Уезжая из Петербурга, он говорил Коле Блинову: «Поверьте, я еще не знаю, готов ли к приятию креста...» Нет, не страх налагал ярмо бессилья. Революция – это sanctum sanctorum, святая святых. Заветное место в храме даже первосвященник посещает однажды в год. В революцию тоже приходят однажды. Однажды в жизни. Как в самую жизнь. Революция – sanctum sanctorum... Готов ли ты нравственно? Об этом он думал и теперь, вдалеке от Питера, этим псковским летом, горько-мглистым от верховых пожаров в окрестных лесах...

День был прост, как детская картинка. Накануне отошли, а может, совсем угасли пожары, ветер унес шершавую мглу, и в тот ясный день у ясной речки Куньи пришло освобожденье:


Сильных плеч ярмо бессилья

Малодушно не гнетет...

Он вернулся домой.

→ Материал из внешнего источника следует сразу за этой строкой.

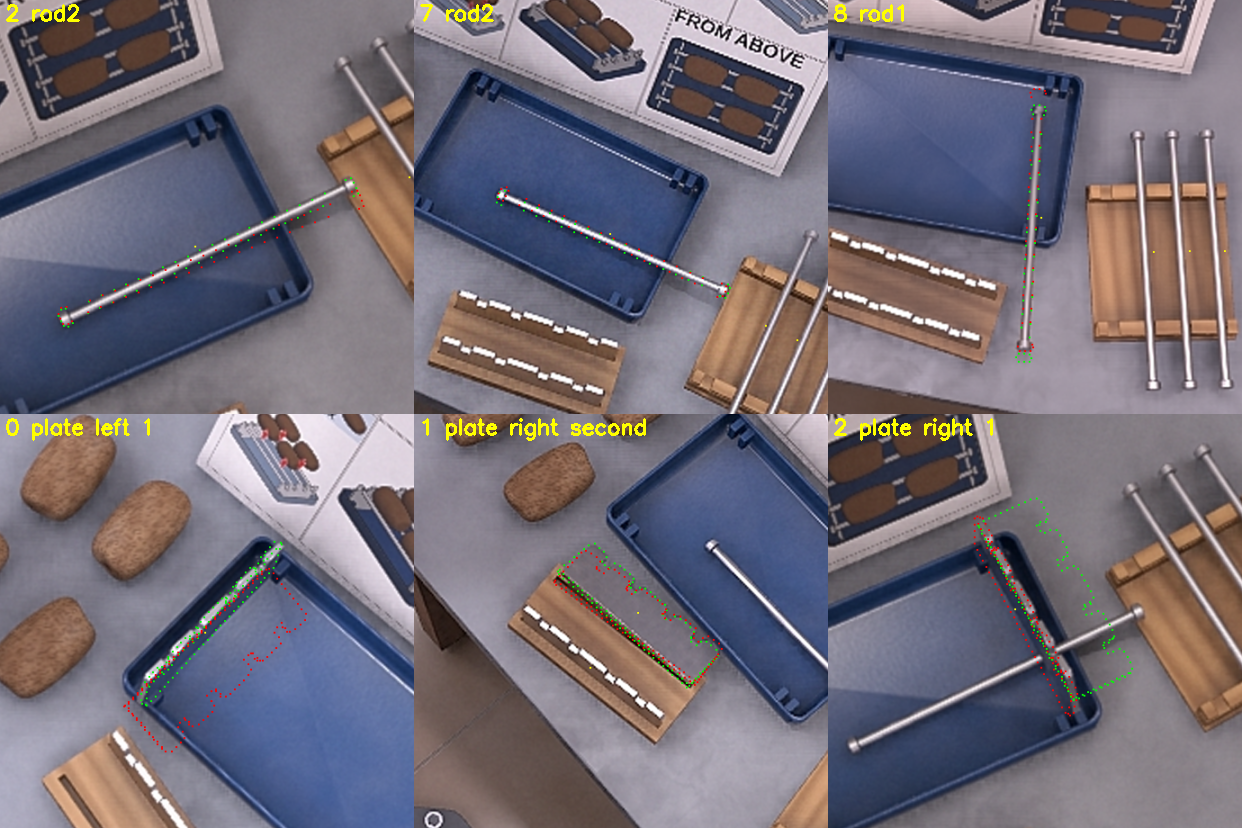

В комнате, отведенной Якубовичу, было как в горнице, как в светелке. Пахло сосной и ромашкой, он любил полевые цветы. И прохладу вымытых, но еще сырых некрашеных полов. И простор за окном. Век бы тут вековать. Всегда, верно, на душе как в Светлое Воскресенье. Какая прелесть в размеренности бытия. Спешка – разрушительница гармонии. Никуда не спеши. Не спеши... Да, но если ты уже свободен от ярма бессилья? Тогда что же?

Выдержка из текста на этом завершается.